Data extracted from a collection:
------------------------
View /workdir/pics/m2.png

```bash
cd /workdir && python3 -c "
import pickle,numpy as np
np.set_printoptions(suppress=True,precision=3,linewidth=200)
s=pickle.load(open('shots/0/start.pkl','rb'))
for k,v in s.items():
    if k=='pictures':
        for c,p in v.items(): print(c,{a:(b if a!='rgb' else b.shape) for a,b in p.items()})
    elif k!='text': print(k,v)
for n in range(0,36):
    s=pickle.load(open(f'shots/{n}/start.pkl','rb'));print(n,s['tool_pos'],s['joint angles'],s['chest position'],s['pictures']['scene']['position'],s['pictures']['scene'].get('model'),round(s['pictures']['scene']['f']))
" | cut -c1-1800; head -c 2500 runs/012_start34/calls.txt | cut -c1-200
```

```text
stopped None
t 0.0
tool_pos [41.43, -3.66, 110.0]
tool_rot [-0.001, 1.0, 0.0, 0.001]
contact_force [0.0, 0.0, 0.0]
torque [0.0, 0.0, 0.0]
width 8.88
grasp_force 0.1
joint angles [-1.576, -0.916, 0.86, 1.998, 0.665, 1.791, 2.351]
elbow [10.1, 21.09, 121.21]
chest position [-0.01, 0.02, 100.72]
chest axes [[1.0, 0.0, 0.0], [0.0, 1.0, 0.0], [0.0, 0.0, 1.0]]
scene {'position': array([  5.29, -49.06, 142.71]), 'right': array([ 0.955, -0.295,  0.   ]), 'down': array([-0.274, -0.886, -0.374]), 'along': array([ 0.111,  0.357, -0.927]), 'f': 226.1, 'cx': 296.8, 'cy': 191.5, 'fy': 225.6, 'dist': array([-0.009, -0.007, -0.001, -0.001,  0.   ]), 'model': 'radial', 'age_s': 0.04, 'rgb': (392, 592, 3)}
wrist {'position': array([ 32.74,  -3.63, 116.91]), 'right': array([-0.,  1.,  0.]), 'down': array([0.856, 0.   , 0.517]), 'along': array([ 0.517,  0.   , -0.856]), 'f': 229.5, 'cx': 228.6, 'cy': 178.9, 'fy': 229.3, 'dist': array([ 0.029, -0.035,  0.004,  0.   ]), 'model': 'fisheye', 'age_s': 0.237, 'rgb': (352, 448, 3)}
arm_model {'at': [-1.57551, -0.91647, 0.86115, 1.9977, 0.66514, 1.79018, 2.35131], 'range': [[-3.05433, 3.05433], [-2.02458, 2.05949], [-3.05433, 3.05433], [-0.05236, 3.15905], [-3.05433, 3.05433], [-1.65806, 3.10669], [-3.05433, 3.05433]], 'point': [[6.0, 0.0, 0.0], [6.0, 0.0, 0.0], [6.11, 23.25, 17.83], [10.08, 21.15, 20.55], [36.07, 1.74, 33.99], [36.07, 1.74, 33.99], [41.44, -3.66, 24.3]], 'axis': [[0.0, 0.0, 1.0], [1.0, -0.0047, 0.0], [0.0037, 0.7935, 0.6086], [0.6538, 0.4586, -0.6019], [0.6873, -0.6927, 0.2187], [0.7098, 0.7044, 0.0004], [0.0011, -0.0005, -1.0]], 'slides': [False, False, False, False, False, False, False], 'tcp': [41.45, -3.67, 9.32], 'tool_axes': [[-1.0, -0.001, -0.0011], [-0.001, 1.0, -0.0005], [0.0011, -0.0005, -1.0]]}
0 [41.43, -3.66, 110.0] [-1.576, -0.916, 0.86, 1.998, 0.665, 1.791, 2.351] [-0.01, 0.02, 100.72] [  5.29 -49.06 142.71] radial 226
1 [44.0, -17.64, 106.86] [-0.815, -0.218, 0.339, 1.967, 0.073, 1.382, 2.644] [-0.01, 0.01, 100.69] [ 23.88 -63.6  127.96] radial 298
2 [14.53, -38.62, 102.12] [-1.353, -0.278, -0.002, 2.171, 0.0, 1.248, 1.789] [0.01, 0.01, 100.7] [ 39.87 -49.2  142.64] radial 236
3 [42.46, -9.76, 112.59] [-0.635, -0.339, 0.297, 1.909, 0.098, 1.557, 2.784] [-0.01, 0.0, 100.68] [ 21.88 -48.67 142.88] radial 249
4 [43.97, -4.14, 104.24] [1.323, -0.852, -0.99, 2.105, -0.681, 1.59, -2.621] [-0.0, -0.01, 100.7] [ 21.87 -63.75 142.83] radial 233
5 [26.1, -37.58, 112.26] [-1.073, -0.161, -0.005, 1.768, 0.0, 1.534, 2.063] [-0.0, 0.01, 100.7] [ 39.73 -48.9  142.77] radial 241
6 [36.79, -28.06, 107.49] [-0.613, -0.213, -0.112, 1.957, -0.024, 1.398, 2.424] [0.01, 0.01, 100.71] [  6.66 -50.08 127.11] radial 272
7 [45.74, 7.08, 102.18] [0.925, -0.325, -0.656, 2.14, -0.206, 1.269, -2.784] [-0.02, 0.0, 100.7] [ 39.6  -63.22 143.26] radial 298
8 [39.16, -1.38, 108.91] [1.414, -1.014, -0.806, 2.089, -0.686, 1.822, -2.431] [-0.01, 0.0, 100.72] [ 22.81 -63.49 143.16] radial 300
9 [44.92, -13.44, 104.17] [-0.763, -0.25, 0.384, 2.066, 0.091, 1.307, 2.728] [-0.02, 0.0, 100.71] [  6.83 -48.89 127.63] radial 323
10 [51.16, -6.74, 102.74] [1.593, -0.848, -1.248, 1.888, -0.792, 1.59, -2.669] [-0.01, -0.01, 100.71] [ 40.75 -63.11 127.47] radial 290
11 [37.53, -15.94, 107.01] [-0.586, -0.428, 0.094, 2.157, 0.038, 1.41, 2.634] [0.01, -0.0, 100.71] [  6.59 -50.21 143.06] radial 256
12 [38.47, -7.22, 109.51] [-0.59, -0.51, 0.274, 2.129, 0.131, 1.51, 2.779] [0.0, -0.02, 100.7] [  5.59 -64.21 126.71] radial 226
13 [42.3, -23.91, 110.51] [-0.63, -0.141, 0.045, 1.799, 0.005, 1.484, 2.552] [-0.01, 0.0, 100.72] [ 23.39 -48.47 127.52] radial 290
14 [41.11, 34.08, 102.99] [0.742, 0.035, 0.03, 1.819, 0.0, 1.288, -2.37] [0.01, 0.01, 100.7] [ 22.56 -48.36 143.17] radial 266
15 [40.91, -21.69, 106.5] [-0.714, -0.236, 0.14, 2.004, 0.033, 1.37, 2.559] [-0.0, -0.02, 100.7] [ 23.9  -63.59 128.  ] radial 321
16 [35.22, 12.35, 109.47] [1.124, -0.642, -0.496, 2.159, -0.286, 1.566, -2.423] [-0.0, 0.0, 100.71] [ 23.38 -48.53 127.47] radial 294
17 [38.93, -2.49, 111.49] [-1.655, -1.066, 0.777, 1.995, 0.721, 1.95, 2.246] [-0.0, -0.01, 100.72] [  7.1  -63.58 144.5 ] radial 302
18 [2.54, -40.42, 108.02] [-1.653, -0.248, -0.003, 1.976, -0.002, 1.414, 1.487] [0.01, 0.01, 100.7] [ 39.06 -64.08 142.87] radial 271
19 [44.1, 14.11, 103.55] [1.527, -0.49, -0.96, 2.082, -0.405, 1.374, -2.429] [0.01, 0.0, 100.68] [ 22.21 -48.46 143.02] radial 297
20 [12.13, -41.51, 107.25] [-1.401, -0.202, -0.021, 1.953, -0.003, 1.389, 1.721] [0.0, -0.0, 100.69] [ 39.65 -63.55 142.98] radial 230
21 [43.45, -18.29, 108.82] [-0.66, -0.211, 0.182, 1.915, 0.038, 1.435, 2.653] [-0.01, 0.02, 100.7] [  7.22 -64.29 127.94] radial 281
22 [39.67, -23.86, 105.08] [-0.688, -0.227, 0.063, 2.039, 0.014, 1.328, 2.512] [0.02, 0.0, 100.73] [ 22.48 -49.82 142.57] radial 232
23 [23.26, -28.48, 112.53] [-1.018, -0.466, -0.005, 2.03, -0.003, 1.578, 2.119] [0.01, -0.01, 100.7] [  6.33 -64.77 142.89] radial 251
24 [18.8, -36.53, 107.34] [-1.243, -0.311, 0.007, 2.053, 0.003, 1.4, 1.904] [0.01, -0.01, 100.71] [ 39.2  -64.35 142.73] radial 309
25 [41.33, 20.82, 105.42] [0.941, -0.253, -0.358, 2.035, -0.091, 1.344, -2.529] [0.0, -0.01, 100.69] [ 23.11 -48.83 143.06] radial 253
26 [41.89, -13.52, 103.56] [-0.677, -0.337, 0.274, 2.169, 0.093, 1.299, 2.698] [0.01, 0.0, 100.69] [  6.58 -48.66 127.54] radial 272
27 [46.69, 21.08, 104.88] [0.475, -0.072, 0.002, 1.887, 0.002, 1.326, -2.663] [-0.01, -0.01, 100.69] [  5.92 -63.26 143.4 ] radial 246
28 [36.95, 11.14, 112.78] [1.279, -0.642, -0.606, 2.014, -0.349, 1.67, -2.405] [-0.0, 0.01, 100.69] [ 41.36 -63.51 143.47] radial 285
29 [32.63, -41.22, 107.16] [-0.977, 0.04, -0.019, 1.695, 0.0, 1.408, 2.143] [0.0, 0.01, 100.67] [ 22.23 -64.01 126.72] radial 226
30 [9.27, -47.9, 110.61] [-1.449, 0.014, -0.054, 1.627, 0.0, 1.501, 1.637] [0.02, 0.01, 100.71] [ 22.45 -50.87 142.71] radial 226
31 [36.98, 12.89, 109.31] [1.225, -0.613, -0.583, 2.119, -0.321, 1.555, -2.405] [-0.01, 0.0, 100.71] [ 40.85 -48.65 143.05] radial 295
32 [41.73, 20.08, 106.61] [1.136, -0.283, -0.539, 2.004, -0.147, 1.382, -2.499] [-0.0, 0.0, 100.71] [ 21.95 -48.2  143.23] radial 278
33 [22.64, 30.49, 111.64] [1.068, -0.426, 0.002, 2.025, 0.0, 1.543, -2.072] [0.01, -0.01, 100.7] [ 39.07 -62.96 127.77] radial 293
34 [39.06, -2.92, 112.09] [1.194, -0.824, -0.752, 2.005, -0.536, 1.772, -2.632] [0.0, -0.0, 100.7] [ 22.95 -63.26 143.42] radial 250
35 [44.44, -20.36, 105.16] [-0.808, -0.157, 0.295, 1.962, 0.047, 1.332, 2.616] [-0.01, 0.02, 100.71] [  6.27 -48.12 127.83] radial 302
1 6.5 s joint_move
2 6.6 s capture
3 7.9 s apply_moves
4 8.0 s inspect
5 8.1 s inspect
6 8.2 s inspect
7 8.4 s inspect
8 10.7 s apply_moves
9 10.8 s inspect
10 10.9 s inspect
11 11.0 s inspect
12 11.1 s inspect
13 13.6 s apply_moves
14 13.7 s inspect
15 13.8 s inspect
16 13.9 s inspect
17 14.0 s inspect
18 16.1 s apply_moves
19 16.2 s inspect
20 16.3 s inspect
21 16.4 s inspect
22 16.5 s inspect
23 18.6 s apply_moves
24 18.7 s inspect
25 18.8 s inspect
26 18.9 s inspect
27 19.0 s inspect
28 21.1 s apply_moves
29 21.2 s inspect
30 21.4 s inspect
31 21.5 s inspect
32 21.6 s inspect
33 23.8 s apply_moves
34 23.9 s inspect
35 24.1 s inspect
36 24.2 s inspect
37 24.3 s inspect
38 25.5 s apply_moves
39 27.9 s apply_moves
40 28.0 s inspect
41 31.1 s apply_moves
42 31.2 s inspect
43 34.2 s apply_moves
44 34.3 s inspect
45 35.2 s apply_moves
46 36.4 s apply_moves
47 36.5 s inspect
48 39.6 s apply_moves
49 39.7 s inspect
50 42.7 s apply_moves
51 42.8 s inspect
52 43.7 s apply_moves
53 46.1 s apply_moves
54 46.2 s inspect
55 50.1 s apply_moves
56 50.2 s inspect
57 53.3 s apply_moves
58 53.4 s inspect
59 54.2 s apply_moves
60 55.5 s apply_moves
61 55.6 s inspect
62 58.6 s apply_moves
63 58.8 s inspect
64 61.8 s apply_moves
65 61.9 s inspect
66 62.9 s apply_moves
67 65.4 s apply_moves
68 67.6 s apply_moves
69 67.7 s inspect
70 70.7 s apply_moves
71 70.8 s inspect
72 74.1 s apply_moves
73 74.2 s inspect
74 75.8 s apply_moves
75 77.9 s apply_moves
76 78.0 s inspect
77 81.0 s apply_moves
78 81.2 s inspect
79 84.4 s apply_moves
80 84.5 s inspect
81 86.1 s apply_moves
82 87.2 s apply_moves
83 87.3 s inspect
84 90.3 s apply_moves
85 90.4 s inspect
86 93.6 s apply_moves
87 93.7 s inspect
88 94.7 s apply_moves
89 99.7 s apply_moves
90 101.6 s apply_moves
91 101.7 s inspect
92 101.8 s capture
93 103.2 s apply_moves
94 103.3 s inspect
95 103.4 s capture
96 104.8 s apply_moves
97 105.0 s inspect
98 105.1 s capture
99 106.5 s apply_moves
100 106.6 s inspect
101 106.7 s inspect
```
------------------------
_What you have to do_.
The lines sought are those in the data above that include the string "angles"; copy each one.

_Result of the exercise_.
    s=pickle.load(open(f'shots/{n}/start.pkl','rb'));print(n,s['tool_pos'],s['joint angles'],s['chest position'],s['pictures']['scene']['position'],s['pictures']['scene'].get('model'),round(s['pictures']['scene']['f']))
joint angles [-1.576, -0.916, 0.86, 1.998, 0.665, 1.791, 2.351]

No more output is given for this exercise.